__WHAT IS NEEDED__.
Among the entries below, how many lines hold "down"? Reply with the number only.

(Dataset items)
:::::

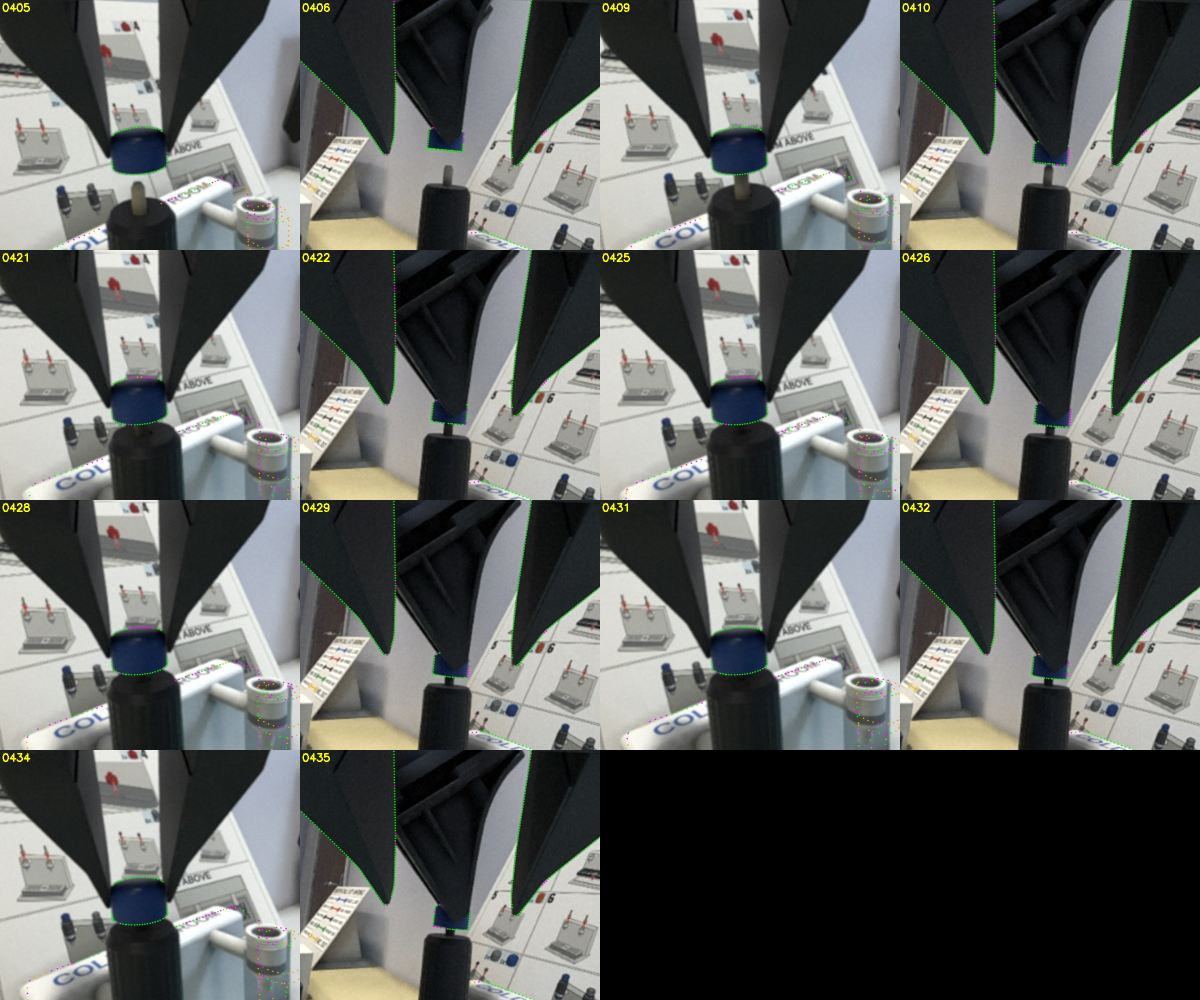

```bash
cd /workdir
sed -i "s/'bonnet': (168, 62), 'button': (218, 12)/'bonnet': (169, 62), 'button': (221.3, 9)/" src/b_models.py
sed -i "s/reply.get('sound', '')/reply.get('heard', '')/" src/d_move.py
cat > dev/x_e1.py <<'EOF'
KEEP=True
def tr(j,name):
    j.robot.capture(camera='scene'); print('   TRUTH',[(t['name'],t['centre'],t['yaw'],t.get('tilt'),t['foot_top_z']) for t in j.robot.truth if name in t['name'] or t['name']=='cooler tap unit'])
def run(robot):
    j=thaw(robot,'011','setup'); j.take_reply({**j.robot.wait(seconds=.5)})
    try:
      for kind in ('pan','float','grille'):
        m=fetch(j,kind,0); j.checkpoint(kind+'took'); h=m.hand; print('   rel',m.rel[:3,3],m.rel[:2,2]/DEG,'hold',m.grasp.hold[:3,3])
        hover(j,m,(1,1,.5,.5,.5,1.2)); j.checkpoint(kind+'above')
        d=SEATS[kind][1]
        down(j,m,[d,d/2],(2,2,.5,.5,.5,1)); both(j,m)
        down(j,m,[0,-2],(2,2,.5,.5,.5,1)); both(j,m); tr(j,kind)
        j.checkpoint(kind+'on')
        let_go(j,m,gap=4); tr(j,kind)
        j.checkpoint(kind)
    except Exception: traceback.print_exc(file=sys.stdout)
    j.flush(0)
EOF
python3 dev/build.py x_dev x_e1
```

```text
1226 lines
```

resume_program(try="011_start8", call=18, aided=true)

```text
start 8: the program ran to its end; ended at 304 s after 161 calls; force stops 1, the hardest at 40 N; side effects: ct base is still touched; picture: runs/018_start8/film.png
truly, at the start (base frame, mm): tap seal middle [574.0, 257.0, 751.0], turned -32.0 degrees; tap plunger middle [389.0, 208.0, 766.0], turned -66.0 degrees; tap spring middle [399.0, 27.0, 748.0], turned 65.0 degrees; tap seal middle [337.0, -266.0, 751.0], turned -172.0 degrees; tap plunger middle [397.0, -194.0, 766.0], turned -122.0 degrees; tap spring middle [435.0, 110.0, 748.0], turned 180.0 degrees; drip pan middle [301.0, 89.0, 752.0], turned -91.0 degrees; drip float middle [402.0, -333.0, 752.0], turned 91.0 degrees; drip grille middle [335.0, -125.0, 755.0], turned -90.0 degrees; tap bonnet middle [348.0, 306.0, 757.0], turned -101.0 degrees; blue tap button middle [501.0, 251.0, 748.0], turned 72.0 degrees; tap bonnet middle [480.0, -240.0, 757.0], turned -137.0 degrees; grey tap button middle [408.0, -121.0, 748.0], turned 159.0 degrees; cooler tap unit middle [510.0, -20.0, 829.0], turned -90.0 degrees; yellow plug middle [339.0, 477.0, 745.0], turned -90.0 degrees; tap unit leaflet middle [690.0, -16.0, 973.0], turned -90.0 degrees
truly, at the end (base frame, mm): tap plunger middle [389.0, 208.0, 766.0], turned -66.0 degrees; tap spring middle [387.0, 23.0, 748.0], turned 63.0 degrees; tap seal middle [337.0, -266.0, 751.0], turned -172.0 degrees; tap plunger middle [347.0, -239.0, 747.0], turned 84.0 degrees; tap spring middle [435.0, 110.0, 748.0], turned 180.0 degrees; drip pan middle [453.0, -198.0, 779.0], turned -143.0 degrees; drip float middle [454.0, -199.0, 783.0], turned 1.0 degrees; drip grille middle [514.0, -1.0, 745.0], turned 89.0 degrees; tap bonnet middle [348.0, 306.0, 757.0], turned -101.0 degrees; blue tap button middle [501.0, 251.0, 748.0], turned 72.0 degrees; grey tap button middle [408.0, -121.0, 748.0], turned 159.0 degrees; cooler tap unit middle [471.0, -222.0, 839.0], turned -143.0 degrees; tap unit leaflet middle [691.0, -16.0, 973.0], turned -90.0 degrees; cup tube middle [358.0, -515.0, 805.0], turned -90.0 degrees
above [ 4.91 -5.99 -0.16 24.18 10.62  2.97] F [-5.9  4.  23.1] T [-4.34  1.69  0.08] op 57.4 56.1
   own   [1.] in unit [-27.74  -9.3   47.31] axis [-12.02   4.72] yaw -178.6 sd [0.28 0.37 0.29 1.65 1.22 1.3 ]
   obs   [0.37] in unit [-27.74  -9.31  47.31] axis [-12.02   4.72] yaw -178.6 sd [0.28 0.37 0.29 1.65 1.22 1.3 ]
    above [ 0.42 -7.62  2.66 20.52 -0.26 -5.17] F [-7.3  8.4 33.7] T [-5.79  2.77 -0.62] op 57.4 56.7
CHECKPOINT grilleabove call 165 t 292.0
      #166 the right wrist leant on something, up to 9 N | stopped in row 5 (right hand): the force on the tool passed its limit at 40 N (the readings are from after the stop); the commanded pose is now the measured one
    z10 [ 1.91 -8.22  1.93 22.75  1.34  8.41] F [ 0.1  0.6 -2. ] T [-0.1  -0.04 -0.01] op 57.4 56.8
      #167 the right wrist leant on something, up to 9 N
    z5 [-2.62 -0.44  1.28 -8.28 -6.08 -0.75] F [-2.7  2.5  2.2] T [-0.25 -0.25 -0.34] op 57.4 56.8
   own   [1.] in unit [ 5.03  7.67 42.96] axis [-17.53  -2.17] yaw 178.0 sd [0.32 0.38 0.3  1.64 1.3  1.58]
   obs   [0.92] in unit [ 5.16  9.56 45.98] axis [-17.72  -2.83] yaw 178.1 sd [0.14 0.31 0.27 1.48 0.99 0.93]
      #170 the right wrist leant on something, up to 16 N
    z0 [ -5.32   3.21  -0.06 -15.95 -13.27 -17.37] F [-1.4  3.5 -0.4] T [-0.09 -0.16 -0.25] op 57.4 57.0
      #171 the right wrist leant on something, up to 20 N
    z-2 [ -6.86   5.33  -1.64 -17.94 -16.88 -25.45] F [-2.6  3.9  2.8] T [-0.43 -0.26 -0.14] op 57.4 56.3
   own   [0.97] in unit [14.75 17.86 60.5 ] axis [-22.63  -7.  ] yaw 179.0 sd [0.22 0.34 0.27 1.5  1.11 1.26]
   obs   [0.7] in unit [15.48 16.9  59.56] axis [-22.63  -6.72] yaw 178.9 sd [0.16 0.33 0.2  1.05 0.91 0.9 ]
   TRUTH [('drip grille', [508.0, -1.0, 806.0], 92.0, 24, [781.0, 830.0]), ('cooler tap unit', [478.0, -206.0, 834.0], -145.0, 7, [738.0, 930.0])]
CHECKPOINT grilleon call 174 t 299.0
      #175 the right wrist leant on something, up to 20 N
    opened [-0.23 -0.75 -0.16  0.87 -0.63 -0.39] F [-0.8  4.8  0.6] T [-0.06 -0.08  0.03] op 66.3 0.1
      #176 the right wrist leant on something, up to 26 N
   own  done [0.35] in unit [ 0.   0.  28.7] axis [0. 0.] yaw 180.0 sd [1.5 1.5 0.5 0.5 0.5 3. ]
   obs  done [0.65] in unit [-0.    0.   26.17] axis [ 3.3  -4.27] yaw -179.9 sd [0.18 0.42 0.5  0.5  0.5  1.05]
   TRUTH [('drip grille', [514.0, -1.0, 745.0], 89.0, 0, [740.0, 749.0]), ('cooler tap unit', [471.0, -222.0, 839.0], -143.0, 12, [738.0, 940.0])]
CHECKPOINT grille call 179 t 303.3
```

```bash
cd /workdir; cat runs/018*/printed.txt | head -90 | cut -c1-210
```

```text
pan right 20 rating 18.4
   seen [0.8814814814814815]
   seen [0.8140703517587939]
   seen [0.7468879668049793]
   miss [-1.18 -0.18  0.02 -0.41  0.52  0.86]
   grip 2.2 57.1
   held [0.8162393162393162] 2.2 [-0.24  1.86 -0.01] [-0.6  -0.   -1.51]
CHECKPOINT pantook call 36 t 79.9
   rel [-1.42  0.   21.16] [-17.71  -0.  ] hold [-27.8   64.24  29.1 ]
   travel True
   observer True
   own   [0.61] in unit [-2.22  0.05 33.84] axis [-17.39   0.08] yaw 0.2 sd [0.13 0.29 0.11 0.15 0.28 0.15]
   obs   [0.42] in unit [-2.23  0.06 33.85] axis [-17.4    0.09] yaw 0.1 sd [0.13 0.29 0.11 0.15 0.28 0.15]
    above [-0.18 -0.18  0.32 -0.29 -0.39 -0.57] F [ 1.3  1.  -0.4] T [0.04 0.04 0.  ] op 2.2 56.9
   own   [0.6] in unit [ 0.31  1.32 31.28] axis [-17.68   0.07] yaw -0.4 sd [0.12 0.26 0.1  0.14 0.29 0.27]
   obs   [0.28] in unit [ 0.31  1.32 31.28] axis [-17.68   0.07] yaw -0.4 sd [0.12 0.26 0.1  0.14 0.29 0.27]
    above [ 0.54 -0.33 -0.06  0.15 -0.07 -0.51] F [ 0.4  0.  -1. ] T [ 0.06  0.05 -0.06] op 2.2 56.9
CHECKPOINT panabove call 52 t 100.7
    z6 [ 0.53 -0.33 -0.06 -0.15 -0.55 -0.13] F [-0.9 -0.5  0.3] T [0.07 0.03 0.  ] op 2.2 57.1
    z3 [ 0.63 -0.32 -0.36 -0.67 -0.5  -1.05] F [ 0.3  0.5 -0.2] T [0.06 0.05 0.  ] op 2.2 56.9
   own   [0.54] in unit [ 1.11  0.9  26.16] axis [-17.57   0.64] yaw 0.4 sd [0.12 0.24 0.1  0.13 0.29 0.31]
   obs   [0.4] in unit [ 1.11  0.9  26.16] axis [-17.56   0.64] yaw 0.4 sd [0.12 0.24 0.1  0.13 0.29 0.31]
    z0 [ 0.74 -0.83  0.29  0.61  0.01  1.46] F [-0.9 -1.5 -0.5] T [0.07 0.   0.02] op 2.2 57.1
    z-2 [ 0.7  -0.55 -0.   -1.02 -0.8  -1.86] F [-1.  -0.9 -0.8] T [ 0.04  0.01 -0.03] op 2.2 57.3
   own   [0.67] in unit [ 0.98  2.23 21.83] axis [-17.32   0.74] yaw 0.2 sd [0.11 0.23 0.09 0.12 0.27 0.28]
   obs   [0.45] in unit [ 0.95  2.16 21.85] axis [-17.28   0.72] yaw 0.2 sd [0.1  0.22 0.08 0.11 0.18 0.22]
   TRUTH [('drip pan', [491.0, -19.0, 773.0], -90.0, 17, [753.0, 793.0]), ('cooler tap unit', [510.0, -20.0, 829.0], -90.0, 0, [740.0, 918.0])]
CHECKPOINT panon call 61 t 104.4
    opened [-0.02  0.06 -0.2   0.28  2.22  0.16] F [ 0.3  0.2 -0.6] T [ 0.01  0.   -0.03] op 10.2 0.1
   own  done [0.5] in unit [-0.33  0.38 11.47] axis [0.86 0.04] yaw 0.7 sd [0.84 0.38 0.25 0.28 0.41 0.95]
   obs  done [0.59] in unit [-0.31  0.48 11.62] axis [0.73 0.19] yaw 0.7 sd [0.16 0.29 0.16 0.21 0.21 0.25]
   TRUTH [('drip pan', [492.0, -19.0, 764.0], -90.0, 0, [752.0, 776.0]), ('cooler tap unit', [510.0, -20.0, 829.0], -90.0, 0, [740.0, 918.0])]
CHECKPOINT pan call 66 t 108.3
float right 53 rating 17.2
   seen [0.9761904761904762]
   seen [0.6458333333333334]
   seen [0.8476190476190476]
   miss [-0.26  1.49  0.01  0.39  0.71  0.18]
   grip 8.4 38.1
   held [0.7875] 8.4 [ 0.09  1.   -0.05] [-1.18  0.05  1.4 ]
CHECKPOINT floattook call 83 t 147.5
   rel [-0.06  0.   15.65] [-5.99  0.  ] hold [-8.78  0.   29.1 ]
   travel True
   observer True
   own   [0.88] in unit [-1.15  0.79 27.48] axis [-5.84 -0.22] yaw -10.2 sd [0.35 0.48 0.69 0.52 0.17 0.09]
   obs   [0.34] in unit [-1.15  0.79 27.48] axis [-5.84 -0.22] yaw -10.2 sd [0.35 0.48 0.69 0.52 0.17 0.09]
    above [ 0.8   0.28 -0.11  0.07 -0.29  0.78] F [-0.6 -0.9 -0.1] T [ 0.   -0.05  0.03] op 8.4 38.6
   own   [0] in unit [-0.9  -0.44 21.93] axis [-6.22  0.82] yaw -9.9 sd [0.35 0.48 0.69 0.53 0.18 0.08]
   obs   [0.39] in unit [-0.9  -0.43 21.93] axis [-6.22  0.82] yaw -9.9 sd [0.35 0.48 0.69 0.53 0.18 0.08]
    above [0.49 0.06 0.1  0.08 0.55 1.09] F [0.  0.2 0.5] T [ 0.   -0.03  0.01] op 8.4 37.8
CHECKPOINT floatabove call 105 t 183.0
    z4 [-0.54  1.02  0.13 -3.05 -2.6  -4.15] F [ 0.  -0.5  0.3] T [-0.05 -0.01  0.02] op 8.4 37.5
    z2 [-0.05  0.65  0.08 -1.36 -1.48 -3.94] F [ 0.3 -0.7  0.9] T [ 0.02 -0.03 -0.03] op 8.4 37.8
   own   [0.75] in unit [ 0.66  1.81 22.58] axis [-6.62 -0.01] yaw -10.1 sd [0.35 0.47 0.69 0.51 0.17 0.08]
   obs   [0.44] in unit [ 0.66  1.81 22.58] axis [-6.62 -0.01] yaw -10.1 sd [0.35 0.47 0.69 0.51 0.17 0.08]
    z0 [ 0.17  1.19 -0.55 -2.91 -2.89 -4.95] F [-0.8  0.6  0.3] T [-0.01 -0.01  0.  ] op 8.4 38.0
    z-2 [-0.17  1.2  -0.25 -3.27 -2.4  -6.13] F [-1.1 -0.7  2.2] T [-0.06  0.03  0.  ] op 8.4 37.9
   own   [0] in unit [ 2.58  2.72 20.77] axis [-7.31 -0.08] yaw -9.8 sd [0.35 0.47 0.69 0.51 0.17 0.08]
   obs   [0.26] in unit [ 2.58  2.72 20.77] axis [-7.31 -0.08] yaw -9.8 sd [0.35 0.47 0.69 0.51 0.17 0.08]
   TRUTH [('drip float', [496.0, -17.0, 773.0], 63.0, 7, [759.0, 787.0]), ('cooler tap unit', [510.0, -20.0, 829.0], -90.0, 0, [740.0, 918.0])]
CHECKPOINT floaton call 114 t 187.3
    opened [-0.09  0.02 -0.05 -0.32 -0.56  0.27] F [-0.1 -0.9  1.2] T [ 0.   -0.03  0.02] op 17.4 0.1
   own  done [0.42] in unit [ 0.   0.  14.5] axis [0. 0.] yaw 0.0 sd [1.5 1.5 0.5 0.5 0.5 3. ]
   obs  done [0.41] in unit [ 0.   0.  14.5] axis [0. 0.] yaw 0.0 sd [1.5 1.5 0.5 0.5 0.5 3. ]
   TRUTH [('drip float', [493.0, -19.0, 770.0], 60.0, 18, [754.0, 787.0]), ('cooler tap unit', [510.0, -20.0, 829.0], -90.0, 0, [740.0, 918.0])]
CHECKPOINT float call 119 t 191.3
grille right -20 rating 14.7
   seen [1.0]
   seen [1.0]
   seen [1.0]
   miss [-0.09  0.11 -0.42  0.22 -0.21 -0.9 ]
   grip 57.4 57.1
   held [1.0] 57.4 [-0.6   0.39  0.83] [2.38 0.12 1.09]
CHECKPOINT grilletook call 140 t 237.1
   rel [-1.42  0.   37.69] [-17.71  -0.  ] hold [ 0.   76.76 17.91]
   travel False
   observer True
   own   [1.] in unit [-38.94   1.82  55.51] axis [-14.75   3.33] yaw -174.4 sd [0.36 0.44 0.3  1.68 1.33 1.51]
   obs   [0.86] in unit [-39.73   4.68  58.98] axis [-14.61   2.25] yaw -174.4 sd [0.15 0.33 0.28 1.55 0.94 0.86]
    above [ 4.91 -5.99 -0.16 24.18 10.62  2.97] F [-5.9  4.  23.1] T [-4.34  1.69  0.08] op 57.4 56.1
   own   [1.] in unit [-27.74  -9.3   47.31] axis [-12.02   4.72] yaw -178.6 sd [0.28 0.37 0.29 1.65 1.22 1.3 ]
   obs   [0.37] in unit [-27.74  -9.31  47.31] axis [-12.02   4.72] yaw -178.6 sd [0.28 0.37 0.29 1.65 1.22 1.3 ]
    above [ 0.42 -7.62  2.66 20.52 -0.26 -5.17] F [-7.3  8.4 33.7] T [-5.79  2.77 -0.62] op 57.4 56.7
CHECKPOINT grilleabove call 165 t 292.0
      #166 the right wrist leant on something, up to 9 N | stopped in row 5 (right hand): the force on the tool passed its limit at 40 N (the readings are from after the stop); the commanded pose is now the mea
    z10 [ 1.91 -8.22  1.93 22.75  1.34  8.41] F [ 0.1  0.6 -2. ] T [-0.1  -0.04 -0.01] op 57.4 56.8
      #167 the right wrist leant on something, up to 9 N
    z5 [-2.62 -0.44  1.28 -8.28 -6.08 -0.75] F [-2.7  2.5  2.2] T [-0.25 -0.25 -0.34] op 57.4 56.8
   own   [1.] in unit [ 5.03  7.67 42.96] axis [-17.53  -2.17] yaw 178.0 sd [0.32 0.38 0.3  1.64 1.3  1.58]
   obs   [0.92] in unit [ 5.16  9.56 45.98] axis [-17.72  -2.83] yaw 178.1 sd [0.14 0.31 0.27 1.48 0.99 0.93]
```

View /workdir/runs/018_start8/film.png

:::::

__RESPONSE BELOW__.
2